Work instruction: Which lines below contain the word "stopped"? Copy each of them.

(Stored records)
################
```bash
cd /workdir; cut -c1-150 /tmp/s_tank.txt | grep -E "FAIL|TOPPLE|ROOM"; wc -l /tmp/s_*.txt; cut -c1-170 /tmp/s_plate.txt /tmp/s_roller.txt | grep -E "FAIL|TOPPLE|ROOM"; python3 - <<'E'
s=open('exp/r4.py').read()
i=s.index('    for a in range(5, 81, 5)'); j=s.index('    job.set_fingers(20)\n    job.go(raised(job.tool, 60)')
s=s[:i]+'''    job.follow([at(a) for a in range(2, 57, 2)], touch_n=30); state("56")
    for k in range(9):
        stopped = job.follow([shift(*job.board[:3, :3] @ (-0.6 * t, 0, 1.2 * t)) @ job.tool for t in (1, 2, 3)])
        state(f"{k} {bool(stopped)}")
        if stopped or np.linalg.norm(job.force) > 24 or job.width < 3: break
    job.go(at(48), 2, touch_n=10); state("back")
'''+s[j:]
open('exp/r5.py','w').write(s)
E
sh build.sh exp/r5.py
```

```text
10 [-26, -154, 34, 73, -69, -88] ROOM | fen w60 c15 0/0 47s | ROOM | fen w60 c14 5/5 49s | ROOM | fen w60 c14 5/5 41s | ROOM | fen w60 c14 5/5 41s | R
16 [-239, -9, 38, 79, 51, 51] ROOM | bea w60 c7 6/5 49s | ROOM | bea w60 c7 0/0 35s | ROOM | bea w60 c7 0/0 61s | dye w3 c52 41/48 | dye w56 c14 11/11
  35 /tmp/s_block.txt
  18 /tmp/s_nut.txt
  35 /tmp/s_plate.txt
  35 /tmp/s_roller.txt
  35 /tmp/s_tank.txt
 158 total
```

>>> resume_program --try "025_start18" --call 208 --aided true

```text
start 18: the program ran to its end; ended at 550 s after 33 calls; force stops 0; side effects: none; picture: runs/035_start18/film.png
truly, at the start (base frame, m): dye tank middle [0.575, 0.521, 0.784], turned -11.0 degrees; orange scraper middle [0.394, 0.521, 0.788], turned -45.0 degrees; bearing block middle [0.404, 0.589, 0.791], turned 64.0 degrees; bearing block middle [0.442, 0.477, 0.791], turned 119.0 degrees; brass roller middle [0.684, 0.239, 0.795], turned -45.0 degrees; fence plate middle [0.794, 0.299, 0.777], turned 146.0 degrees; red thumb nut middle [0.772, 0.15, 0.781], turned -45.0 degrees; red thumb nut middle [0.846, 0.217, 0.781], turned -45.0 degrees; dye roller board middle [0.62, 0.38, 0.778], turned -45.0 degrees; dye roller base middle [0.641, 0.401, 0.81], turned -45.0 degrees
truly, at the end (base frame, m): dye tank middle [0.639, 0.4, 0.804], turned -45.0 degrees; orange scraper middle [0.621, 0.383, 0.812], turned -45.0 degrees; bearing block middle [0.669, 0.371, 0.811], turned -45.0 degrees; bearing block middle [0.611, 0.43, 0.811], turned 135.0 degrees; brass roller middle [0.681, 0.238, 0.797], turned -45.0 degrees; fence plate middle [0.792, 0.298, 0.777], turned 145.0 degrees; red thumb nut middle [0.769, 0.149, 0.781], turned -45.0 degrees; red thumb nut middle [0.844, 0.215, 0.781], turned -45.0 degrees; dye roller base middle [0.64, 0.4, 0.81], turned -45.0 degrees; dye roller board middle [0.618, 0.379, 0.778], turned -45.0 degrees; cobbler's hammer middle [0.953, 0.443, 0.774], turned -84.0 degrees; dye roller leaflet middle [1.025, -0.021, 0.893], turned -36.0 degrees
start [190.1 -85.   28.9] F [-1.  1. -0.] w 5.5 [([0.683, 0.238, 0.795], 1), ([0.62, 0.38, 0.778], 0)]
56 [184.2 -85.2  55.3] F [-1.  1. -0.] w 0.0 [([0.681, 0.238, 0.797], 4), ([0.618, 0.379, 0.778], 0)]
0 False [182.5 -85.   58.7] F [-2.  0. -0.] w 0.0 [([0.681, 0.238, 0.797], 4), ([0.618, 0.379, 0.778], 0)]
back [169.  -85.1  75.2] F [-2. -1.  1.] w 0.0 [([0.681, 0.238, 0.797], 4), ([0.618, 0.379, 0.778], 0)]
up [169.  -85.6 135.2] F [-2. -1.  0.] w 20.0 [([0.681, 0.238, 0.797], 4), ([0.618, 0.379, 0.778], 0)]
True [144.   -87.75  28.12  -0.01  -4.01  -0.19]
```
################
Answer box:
        stopped = job.follow([shift(*job.board[:3, :3] @ (-0.6 * t, 0, 1.2 * t)) @ job.tool for t in (1, 2, 3)])
        state(f"{k} {bool(stopped)}")
        if stopped or np.linalg.norm(job.force) > 24 or job.width < 3: break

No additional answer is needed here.